Galan non è rimasto zitto. E neanche «intimidito». «Pensi piuttosto la Dal Lago - ha detto il governatore - a rispondere mediante fatti, documenti, carte e non con minacce, le quali non fanno che aumentare le perplessità più severe nei riguardi della società da lei presieduta». Perché il governatore del Veneto da tempo tuona contro la presenza di amministratori pubblici nelle spa autostradali, per non parlare dell'eccesso di poltrone, visto che la media nel Veneto è di una poltrona ogni 4,4 chilometri. Galan si è letto l'intera nota della presidente della "Serenissima" e ha colto una "lacuna: «La presidente Dal Lago ha evitato di ricordare che l'incarico all'avvocato patrocinatore della nuova concessione è costato 4 milioni di euro. E ha evitato anche di accennare al fatto che una parcella tanto enorme è stata pagata con pubblico denaro». E ha contestato l'uso, da parte della Dal Lago, del termine "trasparente": «Usare l'aggettivo trasparente da parte di una società che non rende pubblici neppure i compensi dei suoi amministratori, mi sembra a dir poco fuori luogo. Tanto più se ci si ricorda che i suddetti amministratori siedono in quei Cda a seguito di "meriti" puramente di tipo politico». E al timore che si possano mettere a repentaglio la realizzazione di prossime infrastrutture viarie nel Veneto, Galan ricorda alla Dal Lago di essersi sempre battuto, «per conto e in nome della Regione», per dotare di infrastrutture il Veneto.

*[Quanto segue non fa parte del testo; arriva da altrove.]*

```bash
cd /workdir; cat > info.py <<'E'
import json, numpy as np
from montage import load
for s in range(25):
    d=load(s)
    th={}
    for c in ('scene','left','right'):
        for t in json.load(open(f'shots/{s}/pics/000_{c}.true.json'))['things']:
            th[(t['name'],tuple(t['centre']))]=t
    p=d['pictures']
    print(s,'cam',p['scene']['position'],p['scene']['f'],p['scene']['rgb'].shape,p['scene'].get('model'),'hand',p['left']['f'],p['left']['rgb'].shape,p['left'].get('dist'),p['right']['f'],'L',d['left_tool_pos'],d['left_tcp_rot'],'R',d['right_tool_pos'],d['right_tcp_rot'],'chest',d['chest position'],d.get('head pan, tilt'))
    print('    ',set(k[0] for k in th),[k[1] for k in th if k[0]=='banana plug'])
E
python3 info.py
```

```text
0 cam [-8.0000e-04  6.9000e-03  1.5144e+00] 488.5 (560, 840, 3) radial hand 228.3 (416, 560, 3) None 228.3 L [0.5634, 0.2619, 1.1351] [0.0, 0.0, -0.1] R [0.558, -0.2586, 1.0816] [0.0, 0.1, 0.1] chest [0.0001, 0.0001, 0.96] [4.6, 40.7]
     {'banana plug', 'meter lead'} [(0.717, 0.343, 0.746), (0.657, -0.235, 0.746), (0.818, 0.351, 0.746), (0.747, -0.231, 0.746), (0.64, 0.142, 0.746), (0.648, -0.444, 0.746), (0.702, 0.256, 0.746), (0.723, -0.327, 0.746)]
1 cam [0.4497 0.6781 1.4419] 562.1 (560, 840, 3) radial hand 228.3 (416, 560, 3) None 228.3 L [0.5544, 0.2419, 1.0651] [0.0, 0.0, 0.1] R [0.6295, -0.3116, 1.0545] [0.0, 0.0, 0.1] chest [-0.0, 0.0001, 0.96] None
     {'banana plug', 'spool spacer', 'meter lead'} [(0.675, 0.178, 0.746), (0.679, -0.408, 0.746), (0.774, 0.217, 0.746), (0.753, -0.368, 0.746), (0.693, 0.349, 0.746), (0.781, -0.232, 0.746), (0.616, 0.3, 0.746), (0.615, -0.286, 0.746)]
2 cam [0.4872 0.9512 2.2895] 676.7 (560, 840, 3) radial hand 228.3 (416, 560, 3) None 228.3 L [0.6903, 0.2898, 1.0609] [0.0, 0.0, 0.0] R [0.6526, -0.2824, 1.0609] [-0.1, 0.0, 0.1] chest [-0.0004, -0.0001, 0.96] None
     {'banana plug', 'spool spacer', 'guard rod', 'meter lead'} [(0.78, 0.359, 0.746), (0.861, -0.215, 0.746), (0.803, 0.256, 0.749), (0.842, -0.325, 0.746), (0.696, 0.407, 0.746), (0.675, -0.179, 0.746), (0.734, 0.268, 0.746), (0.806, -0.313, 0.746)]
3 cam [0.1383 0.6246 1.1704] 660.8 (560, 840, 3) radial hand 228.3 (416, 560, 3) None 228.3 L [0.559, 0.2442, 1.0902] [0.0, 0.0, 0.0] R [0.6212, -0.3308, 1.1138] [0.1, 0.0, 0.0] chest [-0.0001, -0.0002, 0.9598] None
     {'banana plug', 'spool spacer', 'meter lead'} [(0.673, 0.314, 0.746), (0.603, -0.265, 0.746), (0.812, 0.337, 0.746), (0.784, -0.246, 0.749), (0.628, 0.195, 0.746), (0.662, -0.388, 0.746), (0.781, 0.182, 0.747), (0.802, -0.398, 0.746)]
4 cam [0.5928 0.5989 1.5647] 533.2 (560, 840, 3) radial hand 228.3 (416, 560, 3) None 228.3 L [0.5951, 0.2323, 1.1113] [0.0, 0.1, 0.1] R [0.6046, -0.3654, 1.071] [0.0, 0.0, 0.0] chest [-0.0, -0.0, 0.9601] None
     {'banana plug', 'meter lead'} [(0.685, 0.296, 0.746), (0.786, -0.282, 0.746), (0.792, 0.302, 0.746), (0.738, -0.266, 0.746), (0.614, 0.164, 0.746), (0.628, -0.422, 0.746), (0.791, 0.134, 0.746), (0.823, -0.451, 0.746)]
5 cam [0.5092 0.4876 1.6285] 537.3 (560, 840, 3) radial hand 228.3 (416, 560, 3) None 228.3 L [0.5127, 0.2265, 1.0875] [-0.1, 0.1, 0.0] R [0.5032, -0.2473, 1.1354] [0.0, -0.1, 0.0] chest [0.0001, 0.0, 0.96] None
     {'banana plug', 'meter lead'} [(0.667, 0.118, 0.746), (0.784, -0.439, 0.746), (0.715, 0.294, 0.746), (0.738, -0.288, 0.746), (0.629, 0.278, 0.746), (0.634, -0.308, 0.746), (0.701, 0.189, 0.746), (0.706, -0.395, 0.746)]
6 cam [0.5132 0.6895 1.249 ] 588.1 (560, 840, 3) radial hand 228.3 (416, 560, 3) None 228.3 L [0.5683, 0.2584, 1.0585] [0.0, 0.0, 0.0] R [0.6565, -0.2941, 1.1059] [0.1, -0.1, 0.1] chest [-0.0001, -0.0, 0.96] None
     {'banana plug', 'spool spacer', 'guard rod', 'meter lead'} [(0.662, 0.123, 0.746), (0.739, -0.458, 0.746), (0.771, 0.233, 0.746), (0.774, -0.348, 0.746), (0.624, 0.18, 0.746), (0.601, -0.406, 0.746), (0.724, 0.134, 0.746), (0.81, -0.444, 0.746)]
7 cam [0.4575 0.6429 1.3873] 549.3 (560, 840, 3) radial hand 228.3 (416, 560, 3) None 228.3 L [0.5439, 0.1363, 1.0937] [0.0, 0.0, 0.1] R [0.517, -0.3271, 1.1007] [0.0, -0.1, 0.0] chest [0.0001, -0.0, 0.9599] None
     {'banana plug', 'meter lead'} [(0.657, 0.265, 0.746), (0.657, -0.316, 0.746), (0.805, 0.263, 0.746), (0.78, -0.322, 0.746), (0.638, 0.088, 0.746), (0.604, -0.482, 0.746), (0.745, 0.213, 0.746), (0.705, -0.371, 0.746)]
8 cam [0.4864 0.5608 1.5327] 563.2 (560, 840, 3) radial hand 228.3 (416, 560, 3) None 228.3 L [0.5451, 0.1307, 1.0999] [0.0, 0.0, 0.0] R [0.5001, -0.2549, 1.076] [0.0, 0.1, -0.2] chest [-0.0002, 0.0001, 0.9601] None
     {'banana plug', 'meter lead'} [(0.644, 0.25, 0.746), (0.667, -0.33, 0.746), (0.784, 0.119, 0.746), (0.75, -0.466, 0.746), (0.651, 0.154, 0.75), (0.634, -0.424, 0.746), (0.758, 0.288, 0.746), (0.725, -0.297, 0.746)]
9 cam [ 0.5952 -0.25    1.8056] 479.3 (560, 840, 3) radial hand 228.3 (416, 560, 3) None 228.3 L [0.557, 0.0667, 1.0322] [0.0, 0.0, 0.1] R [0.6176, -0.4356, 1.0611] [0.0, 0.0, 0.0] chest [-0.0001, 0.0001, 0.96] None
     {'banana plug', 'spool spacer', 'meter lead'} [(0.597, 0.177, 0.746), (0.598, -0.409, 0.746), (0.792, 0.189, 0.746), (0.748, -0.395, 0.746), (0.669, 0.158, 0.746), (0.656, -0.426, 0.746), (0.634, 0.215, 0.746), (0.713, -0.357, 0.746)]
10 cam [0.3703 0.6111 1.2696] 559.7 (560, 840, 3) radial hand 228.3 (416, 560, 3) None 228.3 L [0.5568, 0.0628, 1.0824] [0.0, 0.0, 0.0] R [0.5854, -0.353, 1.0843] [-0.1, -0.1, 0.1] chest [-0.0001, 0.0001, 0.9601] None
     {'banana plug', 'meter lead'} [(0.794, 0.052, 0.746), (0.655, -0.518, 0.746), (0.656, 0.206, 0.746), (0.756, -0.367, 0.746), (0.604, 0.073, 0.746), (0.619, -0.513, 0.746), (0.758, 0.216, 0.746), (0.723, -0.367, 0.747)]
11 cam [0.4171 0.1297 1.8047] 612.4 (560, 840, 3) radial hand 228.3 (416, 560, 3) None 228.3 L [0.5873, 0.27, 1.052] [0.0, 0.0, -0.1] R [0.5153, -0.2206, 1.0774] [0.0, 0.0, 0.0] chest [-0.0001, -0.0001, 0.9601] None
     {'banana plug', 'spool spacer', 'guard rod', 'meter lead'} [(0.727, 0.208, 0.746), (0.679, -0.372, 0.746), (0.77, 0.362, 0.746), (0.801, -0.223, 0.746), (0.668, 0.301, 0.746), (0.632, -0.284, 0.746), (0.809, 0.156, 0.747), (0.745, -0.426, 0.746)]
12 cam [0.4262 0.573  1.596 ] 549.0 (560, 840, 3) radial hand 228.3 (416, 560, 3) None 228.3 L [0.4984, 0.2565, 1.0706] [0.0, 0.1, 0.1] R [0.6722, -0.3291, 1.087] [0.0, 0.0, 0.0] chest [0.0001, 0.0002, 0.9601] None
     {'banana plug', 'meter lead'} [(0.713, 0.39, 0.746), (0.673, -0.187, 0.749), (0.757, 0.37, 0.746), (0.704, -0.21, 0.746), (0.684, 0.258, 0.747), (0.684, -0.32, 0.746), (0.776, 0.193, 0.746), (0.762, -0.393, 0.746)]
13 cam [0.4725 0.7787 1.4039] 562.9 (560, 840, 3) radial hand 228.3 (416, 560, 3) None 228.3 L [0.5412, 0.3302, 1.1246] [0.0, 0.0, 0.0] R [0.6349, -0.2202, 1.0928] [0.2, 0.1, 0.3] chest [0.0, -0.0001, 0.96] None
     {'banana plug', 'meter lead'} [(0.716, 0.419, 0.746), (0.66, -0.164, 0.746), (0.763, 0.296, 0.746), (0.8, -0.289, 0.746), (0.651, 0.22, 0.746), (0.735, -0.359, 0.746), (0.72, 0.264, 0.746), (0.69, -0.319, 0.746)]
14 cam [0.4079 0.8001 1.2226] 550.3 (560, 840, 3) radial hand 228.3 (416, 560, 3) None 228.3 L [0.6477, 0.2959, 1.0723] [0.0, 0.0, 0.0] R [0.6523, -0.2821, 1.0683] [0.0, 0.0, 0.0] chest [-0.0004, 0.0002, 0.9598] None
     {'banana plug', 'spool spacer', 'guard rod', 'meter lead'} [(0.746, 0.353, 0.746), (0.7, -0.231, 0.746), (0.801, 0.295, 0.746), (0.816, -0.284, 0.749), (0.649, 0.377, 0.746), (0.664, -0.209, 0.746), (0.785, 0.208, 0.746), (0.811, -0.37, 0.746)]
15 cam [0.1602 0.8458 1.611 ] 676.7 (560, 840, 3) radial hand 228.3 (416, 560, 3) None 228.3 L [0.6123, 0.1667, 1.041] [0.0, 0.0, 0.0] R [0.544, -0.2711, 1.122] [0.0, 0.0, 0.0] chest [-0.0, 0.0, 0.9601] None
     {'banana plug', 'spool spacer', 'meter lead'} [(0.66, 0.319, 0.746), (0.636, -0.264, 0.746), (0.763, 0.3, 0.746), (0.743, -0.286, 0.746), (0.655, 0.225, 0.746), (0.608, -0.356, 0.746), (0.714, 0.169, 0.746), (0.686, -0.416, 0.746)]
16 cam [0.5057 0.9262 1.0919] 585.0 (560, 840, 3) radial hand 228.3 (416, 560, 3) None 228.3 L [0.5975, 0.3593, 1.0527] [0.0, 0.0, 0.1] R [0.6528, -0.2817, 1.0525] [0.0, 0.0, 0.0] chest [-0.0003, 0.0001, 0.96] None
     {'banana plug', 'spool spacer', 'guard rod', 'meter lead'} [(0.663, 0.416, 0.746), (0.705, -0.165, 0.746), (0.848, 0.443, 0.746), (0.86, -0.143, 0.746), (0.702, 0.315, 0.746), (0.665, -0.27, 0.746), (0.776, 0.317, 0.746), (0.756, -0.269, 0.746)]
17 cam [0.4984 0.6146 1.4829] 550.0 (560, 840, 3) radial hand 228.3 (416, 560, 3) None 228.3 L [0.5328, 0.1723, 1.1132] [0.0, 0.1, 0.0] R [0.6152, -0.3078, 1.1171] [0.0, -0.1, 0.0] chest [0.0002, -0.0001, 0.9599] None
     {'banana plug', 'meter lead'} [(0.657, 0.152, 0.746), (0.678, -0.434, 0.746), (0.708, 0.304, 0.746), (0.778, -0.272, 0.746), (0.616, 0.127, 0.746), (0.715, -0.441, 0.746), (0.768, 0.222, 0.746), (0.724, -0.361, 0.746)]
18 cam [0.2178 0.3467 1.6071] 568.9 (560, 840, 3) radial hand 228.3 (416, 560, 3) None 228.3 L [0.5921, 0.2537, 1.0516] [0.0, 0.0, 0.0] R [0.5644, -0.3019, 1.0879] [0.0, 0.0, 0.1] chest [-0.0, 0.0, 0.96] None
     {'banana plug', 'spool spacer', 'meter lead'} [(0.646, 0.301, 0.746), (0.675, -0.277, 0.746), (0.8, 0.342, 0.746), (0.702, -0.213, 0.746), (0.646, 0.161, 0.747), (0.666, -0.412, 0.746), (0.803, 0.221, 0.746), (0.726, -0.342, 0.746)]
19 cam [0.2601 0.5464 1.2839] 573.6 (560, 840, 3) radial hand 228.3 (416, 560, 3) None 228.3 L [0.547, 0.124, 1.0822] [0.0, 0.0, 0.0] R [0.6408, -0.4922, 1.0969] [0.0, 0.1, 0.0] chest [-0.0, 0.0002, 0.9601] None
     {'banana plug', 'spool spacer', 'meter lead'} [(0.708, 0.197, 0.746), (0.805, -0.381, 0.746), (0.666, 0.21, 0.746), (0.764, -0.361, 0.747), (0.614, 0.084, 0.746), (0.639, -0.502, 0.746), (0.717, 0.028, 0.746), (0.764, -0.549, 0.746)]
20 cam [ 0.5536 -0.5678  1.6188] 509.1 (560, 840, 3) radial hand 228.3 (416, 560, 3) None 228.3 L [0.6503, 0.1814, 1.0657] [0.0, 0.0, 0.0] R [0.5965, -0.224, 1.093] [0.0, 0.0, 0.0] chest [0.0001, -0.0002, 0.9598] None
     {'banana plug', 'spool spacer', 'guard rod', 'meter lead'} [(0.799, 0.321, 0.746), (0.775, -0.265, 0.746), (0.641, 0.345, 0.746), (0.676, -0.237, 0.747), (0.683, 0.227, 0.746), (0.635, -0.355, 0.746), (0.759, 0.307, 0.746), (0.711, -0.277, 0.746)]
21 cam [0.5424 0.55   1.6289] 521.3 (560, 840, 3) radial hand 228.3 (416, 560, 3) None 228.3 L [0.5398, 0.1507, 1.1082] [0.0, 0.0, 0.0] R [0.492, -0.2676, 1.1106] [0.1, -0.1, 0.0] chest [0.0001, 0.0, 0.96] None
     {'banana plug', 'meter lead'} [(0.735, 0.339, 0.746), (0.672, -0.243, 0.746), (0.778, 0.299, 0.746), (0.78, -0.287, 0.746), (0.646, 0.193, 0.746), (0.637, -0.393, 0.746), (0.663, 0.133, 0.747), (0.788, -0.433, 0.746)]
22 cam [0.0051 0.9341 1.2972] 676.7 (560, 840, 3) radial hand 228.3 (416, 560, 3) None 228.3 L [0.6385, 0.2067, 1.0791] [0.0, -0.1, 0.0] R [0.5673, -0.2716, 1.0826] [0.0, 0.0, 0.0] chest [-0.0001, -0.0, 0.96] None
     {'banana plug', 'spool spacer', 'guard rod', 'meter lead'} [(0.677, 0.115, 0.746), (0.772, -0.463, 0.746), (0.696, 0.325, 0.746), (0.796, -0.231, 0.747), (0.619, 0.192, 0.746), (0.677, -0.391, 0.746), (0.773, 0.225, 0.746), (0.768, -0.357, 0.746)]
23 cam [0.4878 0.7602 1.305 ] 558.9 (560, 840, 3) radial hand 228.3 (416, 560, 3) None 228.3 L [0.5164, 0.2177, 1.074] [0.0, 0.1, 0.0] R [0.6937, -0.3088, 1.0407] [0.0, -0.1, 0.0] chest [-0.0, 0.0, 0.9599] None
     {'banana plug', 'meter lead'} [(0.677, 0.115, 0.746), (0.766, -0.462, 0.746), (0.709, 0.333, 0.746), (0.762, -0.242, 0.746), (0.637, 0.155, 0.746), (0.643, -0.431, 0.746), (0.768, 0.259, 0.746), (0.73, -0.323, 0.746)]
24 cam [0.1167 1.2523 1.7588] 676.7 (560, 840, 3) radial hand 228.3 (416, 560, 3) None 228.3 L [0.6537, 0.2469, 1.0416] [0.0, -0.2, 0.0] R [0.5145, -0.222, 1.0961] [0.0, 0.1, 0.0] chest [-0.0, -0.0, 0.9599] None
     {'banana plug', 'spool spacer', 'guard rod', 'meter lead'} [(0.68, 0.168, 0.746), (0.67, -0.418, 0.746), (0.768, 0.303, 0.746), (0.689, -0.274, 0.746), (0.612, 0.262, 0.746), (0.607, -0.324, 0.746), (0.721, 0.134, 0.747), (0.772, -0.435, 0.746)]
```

Con Galan non ha invece polemizzato il sindaco di Padova: «Ho già proposto, in merito al decreto Lanzillotta sul ridimensionamento delle poltrone, che il Comune, la Provincia, la Camera di commercio di una stessa provincia siano rappresentate da una sola persona - ha detto Zanonato - ma l'importante è che su queste società autostradali rimanga il controllo pubblico perché è sul territorio che vanno reinvestiti gli utili per le infrastrutture».